Sima was soon made chief councilor by Empress Dowager Gao, the regent for Emperor Zhezong and herself a staunch conservative. He and other recalled conservatives like Su Shi, Su Che, Cheng Yi, Cheng Hao, Wang Yansou, Fan Chunren, Wen Yanbo, and Lü Gongzhu formed the Yuanyou faction, named after the current era. Sima made ad hominem denunciations against Wang Anshi, saying: "[Wang] was self-satisfied and self-righteous, and considered himself to be unparalleled by figures past and present." Sima also blamed the Song dynasty's defeat at Yongle City during the war with the Western Xia on poor, glory-oriented leadership, while presenting himself as the "savior of the dynasty". As the conservative leader, he headed his coalition to demote reformist leaders to lowly prefectural-level posts (while promoting conservatives into high positions and, one by one, abolished many of the New Policies. He also wanted to combine the Secretariat and the Chancellery, arguing that the latter was redundant: "[The Chancellery] serves no purpose except to double the number of clerks and multiply paperwork." The two departments would be combined in 1129. Cai Que and Zhang Dun would lead the reformist opposition against the conservative restoration.
===Abolishing the Baojia system===
The compulsory Baojia village defense system trained and enrolled nearly 7 million men across the dynasty. Sima criticized the system's detracting from agricultural productivity and its potential for creating bandits. Wang Yansou criticized the unnecessary brutality of the system. In mid-1085, an imperial edict abolished the system in the capital and its surrounding areas, with more restrictions imposed on this system in the following months. Reformist opposition to the system's abolition was weak and primarily logistical rather than ideological. Zhang Dun's call for moderate abolition was reasonable considering the shock that followed the rapid abolishment of the Baojia system.

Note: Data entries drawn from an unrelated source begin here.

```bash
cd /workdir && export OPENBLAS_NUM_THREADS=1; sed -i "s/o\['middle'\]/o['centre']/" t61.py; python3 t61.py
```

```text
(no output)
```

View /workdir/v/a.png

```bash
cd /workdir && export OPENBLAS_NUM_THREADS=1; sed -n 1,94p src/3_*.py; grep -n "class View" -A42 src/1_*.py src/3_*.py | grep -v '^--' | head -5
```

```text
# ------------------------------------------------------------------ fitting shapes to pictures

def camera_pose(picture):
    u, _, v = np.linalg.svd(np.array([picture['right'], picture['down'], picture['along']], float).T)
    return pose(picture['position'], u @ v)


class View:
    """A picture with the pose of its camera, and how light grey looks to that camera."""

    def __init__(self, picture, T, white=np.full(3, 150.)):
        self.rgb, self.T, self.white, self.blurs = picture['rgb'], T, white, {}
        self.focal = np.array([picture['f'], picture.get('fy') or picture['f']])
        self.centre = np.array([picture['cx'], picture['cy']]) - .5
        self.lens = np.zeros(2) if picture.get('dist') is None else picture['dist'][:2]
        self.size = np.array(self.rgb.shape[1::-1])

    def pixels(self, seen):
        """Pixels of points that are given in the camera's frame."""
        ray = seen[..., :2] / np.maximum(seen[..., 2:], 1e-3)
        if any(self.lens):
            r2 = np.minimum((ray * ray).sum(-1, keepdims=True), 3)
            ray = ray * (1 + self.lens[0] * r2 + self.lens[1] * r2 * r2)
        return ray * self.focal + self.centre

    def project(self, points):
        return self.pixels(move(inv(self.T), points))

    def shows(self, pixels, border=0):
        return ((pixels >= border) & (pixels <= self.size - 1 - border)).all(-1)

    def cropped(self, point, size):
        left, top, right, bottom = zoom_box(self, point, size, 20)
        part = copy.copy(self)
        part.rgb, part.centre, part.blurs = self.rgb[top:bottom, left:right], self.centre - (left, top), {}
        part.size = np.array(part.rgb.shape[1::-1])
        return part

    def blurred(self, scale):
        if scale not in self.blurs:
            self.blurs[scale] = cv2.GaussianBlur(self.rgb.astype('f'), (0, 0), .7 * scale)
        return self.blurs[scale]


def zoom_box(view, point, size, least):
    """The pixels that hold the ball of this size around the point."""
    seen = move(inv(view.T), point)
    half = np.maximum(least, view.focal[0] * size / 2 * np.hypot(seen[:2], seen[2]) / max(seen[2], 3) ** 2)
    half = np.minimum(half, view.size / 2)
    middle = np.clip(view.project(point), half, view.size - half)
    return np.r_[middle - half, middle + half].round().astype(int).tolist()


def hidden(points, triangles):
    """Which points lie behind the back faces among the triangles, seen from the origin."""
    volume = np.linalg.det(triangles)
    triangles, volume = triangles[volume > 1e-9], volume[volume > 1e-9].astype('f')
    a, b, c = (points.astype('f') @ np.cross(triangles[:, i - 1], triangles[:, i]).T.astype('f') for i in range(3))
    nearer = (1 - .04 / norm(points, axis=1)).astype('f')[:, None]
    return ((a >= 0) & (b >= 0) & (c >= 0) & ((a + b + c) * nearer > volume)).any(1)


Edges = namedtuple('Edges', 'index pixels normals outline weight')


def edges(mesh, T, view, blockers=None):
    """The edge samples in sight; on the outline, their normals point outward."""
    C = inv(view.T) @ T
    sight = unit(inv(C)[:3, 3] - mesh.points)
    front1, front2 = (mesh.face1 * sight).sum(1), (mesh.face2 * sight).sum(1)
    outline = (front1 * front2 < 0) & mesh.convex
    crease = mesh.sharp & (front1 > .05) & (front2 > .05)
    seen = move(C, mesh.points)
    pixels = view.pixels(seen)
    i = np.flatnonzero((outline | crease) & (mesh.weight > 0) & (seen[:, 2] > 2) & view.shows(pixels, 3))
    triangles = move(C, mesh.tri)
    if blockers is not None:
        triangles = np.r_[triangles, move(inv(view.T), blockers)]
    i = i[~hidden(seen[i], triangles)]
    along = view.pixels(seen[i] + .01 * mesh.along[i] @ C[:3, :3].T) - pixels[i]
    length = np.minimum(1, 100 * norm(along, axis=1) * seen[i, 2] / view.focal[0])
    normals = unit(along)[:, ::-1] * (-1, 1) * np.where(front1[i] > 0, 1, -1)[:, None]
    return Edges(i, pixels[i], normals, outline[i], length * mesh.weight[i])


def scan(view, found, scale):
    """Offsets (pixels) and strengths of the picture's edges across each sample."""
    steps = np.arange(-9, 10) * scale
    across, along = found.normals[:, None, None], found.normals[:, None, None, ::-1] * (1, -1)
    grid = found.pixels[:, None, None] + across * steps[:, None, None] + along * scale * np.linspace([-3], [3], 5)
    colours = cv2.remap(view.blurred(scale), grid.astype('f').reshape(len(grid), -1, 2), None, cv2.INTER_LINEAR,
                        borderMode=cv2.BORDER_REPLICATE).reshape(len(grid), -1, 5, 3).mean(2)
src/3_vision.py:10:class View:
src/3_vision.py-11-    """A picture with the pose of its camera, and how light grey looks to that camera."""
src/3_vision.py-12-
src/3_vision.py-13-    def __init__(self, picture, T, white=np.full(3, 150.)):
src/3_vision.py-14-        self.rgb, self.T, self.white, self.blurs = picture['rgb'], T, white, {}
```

===Abolishing the equal tax law and market exchange law===
The equal tax law was a system of land evaluation and taxation that was probably the most successful of the New Policies. The law was removed with little opposition in late 1085.

The market exchange law established government monopolies that were intended to buy cheap products and sell dear products. However, the established agencies cornered the market in staple goods and became focused on generating revenue. Throughout 1085, executive orders forgave debt owed to the agencies and abolished loan bureaus before abolishing the law altogether. This signaled the turning point for the reformist-conservative conflict.

===Abolishing the labor recruitment law and the fall of Cai Que and Zhang Dun===
The labor recruitment law replaced corvée labor with professional laborers funded by service exemption fees paid by the richest rural households. Similar to the market exchange law, this law primarily became a method for revenue extraction. Sima argued that the law was simply another tax imposed on the commoners. Cai Que's refusal to remove the labor recruitment law led to his character assassination by the conservatives Liu Chi and Su Che; this pushed him to resign as chancellor of the right and he was reappointed as the administrator of Chenzhou. Zhang Dun continued to resist and pointed out Sima's hypocrisy regarding the law: in early 1086, Sima said that rich households were harmed by the law, while just 14 days later he said that rich households benefitted from their preferential treatment under the law. Zhang also criticized Sima's demand to abolish the law country-wide in a mere 5 days. Indeed, Sima was impressed when Cai Jing, the mayor of Kaifeng, was the only one who abolished the law in under 5 days. 21 days after Cai Que resigned, Zhang Dun was demoted to a prefectural-level post after offending Empress Gao during a debate. In spring 1086, Wang Anshi died. The conservative restoration was complete.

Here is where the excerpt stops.